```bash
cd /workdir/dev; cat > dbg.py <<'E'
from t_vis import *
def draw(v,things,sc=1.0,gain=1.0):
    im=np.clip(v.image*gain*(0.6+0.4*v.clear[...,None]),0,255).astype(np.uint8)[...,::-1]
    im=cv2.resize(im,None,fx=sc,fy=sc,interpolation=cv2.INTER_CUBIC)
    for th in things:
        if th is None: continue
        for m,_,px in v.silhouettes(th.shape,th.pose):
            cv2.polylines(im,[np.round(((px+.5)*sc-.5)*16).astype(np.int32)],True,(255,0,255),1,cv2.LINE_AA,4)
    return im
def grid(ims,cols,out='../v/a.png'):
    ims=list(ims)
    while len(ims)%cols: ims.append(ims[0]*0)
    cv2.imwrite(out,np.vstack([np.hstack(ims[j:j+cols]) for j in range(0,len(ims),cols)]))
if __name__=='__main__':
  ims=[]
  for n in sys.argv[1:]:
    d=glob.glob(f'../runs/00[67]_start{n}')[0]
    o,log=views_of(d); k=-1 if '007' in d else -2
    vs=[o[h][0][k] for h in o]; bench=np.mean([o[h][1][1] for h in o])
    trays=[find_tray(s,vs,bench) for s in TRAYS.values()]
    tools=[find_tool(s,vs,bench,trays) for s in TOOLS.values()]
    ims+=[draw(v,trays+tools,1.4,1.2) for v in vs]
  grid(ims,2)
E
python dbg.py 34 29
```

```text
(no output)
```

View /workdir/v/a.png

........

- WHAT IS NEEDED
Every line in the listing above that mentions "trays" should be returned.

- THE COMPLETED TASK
    trays=[find_tray(s,vs,bench) for s in TRAYS.values()]
    tools=[find_tool(s,vs,bench,trays) for s in TOOLS.values()]
    ims+=[draw(v,trays+tools,1.4,1.2) for v in vs]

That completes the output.